ガブリエラと死の舞踏(7)

 二日後。

 新聞の一面を飾るのは、とある女性が墓地に埋められたというニュースだった。彼女は無惨にも身体を切り刻まれ、臓物すら見れたものではない状態であったという。事件の目撃証言は一切なかったが、ふたりは被害者の写真を見た瞬間、その犯人が誰なのかすぐさまわかった。

「第四の殺人……被害者はあの娼婦か」

 小さく載せられた顔写真を眺めながら、シシクは爪を立てられた時の痛みを思い出す。

「浮浪者、没落貴族、聖職者、そして娼婦……。
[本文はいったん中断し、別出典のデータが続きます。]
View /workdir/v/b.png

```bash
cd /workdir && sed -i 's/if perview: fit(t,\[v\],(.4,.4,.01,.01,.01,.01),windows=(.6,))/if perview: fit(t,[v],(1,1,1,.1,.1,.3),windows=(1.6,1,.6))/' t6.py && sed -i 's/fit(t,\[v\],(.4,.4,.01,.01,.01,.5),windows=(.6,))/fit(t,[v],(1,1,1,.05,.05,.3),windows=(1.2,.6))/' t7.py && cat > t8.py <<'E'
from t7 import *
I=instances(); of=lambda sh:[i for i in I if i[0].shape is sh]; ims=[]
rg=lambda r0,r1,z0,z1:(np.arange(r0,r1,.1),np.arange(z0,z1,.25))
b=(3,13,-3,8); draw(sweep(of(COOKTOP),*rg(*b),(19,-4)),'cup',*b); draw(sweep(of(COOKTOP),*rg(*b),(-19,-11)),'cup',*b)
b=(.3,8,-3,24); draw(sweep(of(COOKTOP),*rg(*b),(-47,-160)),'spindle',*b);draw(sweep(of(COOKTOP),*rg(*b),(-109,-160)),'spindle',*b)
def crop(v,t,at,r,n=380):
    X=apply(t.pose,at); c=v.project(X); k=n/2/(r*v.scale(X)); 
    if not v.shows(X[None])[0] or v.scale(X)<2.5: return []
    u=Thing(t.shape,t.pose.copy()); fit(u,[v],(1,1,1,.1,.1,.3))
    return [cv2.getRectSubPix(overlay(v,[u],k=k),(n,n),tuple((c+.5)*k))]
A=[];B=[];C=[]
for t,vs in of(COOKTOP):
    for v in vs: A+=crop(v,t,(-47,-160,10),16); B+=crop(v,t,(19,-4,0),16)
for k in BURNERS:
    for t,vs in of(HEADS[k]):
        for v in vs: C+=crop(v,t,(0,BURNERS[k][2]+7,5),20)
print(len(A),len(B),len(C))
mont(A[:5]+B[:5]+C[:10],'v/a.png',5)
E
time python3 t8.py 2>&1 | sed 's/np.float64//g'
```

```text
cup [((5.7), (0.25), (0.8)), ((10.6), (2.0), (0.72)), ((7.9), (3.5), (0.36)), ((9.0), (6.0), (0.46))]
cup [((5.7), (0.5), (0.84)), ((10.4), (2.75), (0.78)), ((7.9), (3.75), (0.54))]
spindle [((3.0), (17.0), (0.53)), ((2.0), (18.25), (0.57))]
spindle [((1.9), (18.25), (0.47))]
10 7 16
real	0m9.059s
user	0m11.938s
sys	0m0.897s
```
どんどん死の舞踏みたいになってるわね」

 小さな手を震わせながら、ガブリエラは新聞を読み込んでいる。

「それに、事件が起こった日の間が狭まっているの。浮浪者と没落貴族は満月の夜に殺されているのに、聖職者と娼婦は月のかたちなんて関係なく殺されてるわ」

「奴らは焦っているのか?」

 先日教会にて、犯人はマクナイトを妬む者だと仮説を立てた。次に狙われるのはマクナイトだということも。だが、ここに来て目撃者である娼婦が殺害されたのだ。それも、今までの法則を無視して。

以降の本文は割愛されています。